Başka bir örnek, William Gibson'ın 'Neuromancer'ı belki de siberpunk kurgusunun en önemli eseridir. 'Bu temel formda bile, onları oynayan çocuklar fiziksel olarak o kadar ilgiliydi ki; bana öyle geldi ki oyunların içinde, makinenin notasyon alanı içinde olmak istiyorlardı. Onlar için gerçek dünya yok olmuştu' dedi Gibson, Vancouver'daki bir atari salonundaki deneyimine dayanarak.
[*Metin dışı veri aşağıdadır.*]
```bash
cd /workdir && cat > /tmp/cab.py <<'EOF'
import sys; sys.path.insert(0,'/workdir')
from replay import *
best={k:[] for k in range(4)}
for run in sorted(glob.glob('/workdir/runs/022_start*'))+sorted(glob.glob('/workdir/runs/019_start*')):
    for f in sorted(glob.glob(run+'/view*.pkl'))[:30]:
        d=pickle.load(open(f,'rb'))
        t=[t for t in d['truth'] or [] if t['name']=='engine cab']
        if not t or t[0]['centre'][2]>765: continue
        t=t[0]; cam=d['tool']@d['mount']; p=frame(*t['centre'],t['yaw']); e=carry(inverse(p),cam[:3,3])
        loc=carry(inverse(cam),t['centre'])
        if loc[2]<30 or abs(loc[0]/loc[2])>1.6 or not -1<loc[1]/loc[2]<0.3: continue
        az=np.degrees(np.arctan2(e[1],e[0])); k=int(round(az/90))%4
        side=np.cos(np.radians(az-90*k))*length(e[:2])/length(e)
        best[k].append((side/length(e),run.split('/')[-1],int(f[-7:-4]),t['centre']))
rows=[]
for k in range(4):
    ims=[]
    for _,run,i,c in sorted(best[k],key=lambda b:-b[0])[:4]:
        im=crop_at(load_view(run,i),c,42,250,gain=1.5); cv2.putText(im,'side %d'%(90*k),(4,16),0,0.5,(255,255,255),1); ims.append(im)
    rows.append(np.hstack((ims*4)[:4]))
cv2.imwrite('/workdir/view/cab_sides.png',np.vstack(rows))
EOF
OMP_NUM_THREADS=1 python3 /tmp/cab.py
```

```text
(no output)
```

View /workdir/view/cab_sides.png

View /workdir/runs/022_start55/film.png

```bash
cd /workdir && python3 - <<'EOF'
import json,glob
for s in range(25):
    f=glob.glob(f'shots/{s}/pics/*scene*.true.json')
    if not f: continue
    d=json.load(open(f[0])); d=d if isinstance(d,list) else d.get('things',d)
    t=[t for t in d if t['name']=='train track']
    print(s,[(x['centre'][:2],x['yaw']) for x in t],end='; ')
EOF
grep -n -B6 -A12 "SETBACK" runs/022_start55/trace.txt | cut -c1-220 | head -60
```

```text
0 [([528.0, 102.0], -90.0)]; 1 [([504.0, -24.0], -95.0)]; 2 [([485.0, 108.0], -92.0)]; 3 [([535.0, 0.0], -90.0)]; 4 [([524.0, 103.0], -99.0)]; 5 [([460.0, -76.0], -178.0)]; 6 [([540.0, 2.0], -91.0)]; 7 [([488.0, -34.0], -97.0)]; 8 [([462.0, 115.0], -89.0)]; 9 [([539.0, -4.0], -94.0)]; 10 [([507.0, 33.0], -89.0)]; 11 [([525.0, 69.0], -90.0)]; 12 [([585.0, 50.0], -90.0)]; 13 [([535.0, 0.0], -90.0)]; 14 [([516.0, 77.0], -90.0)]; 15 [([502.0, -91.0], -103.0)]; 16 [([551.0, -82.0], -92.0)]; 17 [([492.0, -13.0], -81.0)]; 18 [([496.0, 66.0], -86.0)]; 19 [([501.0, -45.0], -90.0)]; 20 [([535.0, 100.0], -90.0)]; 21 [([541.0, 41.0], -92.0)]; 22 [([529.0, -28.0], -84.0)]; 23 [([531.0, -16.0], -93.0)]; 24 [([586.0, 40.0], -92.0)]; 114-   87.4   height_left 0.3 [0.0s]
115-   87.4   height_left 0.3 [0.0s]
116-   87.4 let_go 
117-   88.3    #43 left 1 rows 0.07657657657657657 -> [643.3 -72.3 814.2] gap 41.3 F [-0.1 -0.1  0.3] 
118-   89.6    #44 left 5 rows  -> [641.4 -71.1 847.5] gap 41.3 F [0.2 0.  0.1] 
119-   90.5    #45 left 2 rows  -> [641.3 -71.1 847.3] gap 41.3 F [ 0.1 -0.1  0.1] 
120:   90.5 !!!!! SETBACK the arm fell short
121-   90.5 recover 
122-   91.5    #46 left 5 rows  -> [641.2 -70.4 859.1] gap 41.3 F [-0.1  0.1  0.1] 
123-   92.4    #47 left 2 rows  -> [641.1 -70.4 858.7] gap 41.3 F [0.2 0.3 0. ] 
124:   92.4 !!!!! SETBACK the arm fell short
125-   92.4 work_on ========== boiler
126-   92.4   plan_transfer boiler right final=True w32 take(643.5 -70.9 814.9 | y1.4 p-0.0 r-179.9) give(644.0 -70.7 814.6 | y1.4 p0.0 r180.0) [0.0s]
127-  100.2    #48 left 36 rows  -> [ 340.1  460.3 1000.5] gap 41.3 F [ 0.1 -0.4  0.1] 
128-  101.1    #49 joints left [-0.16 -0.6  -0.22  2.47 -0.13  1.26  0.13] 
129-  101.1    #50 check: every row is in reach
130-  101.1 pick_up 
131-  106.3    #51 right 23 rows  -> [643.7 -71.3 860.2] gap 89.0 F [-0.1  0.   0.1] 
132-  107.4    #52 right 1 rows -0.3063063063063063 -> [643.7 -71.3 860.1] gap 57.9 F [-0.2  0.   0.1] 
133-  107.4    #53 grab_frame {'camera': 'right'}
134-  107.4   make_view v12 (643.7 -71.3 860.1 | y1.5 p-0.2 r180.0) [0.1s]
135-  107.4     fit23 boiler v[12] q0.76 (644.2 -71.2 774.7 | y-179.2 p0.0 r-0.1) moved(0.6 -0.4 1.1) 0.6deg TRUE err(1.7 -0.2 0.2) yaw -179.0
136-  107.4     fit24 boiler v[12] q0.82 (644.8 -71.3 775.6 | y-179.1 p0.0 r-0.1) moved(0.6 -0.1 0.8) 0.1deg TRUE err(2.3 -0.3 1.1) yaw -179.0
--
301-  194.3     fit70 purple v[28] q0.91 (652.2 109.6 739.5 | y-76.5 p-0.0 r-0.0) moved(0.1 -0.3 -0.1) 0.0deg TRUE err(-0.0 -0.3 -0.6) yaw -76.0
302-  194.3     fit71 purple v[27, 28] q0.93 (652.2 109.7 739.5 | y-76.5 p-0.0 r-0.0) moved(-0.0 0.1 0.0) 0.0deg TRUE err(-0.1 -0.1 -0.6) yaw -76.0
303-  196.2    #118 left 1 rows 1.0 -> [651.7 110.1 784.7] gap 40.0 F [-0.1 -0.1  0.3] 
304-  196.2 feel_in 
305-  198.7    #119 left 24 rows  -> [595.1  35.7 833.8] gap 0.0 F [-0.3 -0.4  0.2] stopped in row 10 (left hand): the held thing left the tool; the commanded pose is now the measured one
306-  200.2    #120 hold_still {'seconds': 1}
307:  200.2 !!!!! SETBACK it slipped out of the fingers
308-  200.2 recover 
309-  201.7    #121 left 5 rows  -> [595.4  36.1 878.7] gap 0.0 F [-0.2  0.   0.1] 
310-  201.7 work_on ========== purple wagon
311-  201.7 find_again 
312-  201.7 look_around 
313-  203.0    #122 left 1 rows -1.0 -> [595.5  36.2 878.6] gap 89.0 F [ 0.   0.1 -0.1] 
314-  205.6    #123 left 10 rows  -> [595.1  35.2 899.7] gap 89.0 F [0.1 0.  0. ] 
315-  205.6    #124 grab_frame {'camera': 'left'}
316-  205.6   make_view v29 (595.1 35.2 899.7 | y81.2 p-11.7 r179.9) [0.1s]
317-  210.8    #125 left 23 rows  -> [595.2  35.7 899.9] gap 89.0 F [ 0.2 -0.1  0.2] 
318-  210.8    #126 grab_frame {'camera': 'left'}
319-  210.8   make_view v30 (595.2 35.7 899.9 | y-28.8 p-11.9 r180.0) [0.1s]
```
Neuromancer, yeni ortaya çıkan internetin ilk ve en iyi tasvirlerinden biriydi; teknoloji hakkında bilinmesi gereken her şeyi ve kimsenin var olduğunu bilmeden önce onun nasıl çalıştığını kavradı: 'Siberuzay. Her ulustaki milyarlarca meşru operatörün, çocuklara matematik kavramları öğretilmesiyle her gün deneyimlediği, mutabakata dayalı bir halüsinasyon. İnsan sistemindeki her bilgisayarın bankalarından soyutlanan verilerin grafiksel bir temsili.” [3]
Başka bir romancı Neal Stephenson, Gibson'ın her şeyi dönüştürmesinden on yıldan az bir süre sonra siber uzayı nasıl tasavvur ettiğimizi yeniden tanımlamaya hazırdı. Yazarın üçüncü romanı 'Kar Çöküşü' 1992'de yayınlandı ve ticari çıkarların çoğunlukla gezegeni ele geçirdiği yirmi birinci yüzyılda geçen cesur bir siberpunk anlatısıdır. Hikaye, hem oyuncunun sanal avatarına hem de gerçek vücuduna bulaşan bir virüs olan Snow Crash adlı korkunç yeni bir ilacı keşfeden meta veri dizisi oyuncusu Hiro Protagonist'i konu alıyor [4]. Stephenson'un dünyası, Gibson'ın bu türde öncülük ettiği kavramlarla genişliyor. Siberuzay ve sanal gerçeklik, gerçekliğe eklenen bir şey olmaktan çok, gerçek dünyada mevcut olmayan seçenekleri sunan bir kaçış aracıydı. Her ne kadar sanal gerçeklik halihazırda yaygın bir şekilde çığır açıcı bir teknoloji olarak kabul edilse de hâlâ başlangıç aşamasında olduğu düşünülüyor. Belki bir gün neyin gerçek olduğunu, neyin olmadığını sorgulamak zorunda kalacağız ki bu da dikkate alınması gereken şaşırtıcı bir kavram.
VRLab Academy 'nin amacı, sanal gerçeklik teknolojisini kullanarak hem öğrenciler hem de öğretmenler için daha ilgi çekici bir öğretim ortamı sağlamaktır. Biyoloji, kimya, fizik, ve doğa bilimleri. Her ne kadar okullar sanal gerçekliğin olanaklarını araştırmaya yeni başlıyor olsa da teknoloji ilerlemeye devam edecek ve öğrenme alternatifleri genişleyecek. Sanal gerçeklik eğitimi yakında yeni veya uzman öğretmenler için ortak bir gereklilik haline gelebilir.
VRLab Academy'deki tüm deneylere göz atın ve Öğretme gücünüzü bizimle geliştirin.
Referanslar
[1] Andrew Liptak, Bilim Kurgu Edebiyatı Modern Sanal Gerçekliğin Yükselişini Öngördü.
[2]. Andrew Liptak, Bilim Kurgu Edebiyatı Modern Sanal Gerçekliğin Yükselişini Öngördü.
[3]. “Duygusal Fütürist: William Gibson'ın Neuromancer'ında Sibernetik ve Sanat”, 1992.
[4]. Lisa Swanstrom 'Kapsüller ve Düğümler ve Parçalanmalar ve Akışlar: Neal Stephenson'ın Kar Kazasında Dolaşan Öznellik'.